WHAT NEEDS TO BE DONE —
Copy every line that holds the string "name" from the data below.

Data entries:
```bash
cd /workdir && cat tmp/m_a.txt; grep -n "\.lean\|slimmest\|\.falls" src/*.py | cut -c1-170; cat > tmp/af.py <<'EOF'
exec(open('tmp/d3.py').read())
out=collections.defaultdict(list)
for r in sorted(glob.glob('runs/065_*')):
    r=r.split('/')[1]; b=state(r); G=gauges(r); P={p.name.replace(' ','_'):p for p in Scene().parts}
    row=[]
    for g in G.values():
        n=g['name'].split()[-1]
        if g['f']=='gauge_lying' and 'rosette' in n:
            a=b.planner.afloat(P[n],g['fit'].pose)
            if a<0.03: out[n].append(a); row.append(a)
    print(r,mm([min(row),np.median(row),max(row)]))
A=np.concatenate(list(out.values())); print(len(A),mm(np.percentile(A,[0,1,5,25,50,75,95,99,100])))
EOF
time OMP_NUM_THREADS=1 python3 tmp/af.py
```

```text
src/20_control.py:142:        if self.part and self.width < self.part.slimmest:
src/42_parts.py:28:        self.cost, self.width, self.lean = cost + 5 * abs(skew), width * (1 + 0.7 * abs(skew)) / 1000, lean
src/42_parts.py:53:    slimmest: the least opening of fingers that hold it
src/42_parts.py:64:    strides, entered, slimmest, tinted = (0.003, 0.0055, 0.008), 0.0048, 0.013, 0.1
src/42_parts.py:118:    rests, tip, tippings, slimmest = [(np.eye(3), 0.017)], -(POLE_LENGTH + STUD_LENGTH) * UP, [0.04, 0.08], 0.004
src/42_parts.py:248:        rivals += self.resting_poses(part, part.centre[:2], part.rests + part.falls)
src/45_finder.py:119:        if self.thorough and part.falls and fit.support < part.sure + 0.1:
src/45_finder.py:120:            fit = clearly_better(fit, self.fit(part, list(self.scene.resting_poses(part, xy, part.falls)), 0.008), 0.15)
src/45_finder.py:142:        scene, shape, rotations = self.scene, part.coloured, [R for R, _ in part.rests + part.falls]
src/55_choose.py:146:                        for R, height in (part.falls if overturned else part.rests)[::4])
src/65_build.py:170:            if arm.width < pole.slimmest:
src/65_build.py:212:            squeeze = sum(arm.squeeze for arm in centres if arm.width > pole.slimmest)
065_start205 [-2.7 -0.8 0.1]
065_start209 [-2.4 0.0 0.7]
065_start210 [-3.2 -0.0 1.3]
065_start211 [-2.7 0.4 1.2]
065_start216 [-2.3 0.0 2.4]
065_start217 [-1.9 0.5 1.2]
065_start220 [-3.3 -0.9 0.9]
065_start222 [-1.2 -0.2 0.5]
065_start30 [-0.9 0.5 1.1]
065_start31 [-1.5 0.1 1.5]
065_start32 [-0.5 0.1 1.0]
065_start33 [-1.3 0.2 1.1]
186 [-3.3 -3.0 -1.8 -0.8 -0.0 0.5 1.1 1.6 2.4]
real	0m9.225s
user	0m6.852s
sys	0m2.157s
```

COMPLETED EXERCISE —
    r=r.split('/')[1]; b=state(r); G=gauges(r); P={p.name.replace(' ','_'):p for p in Scene().parts}
        n=g['name'].split()[-1]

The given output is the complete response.